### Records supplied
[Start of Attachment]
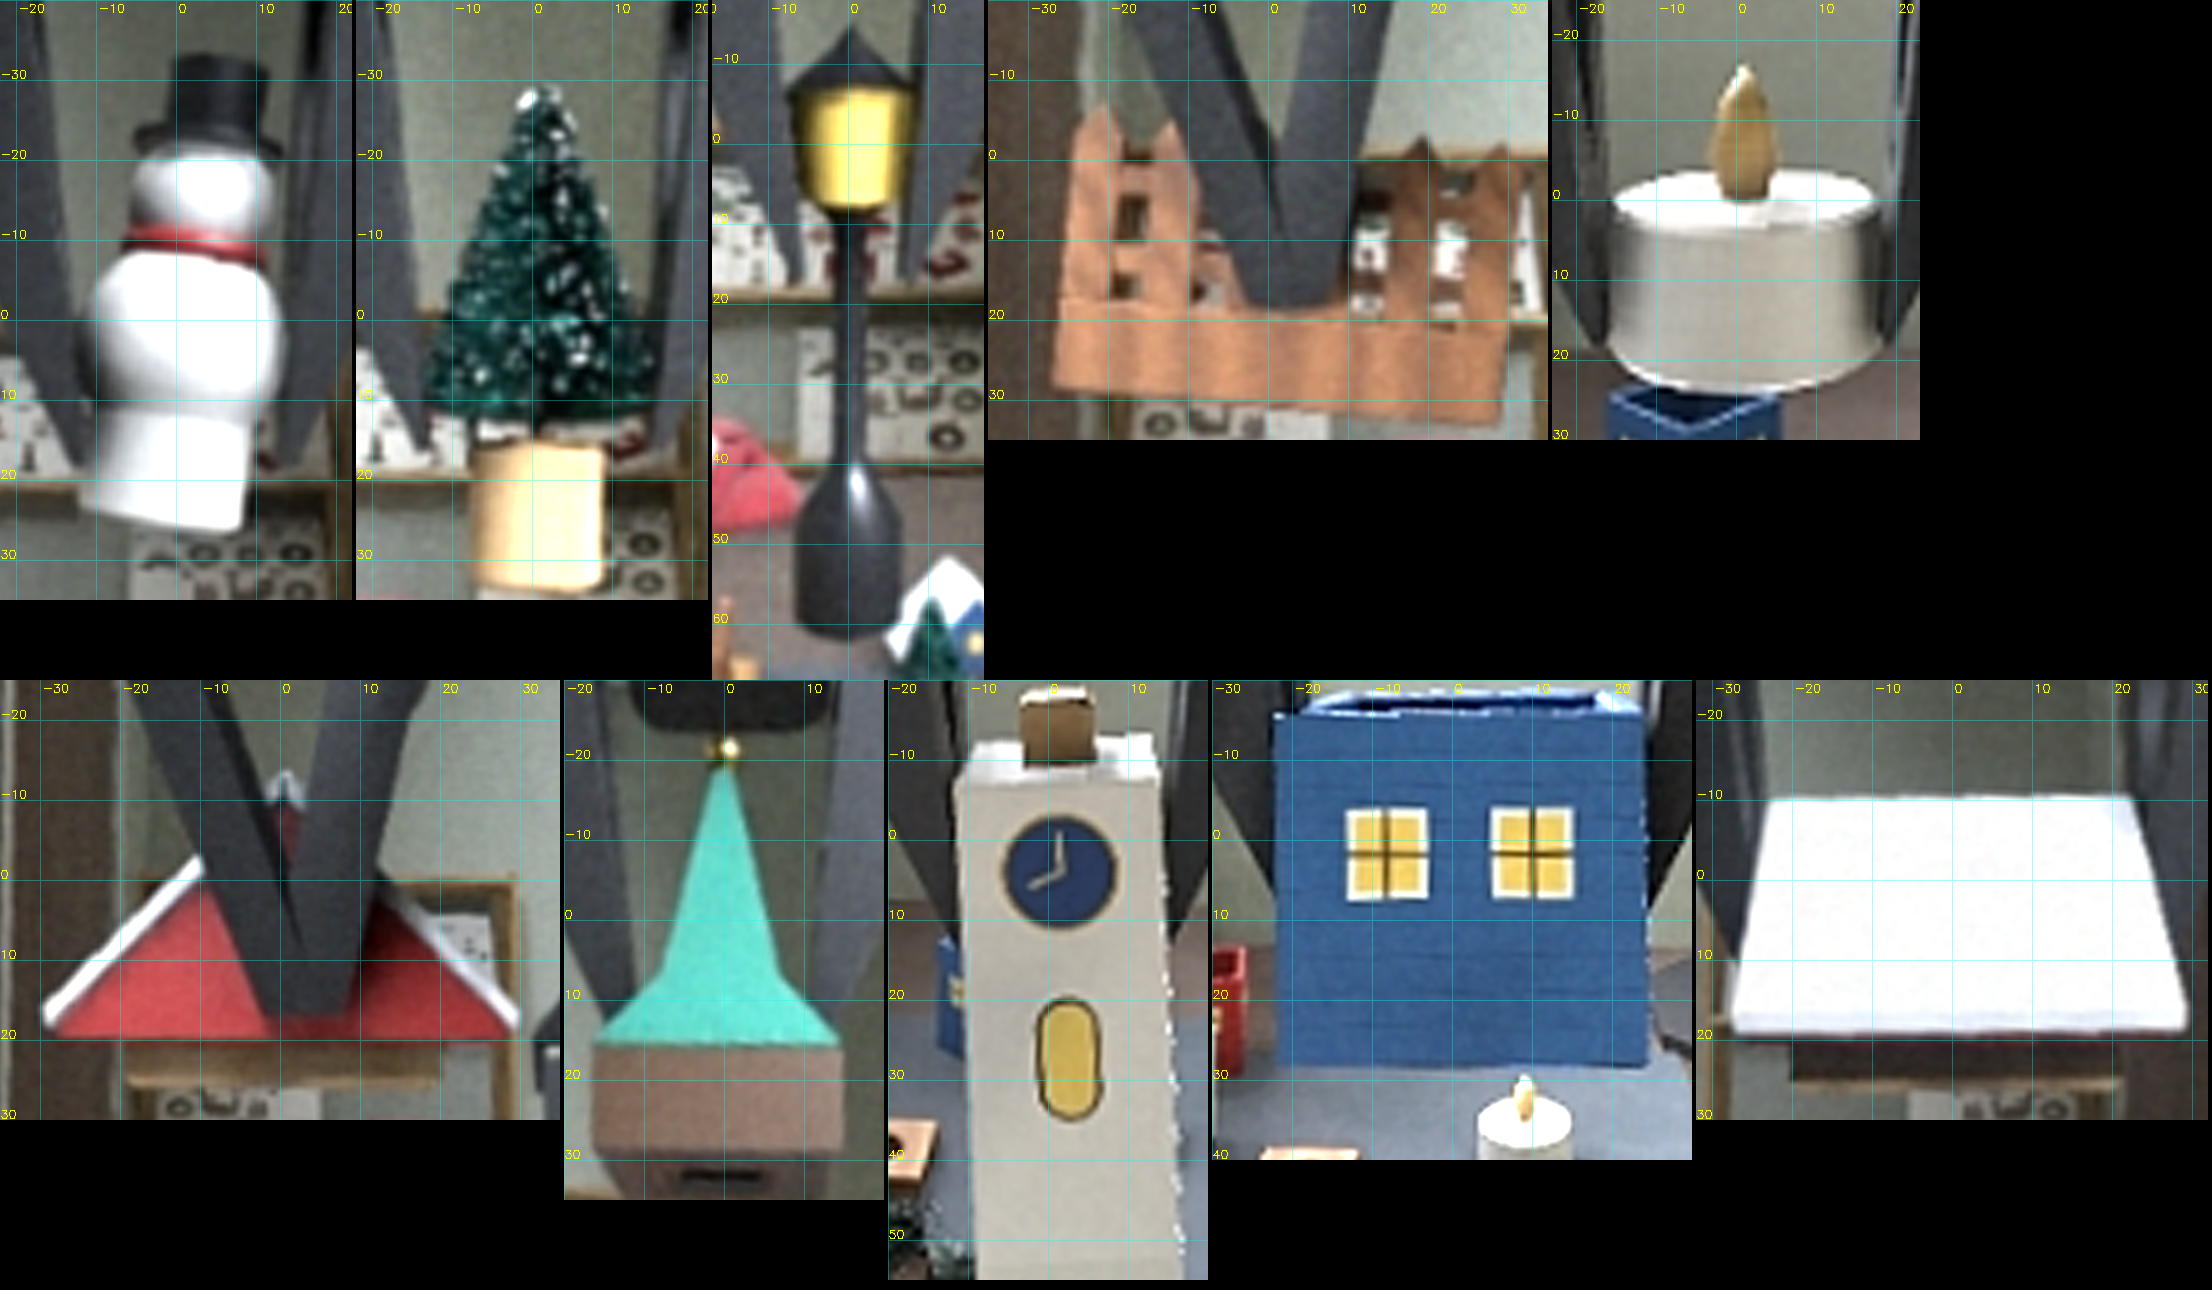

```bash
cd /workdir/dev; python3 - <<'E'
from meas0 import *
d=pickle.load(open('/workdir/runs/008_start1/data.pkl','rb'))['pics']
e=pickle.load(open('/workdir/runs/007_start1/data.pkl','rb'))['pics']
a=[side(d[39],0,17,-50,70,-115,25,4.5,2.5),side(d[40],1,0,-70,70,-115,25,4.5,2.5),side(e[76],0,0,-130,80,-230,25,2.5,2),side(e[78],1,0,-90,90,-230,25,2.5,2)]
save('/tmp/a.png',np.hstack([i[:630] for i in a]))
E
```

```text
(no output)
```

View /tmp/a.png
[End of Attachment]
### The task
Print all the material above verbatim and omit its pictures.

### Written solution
```bash
cd /workdir/dev; python3 - <<'E'
from meas0 import *
d=pickle.load(open('/workdir/runs/008_start1/data.pkl','rb'))['pics']
e=pickle.load(open('/workdir/runs/007_start1/data.pkl','rb'))['pics']
a=[side(d[39],0,17,-50,70,-115,25,4.5,2.5),side(d[40],1,0,-70,70,-115,25,4.5,2.5),side(e[76],0,0,-130,80,-230,25,2.5,2),side(e[78],1,0,-90,90,-230,25,2.5,2)]
save('/tmp/a.png',np.hstack([i[:630] for i in a]))
E
```

```text
(no output)
```

View /tmp/a.png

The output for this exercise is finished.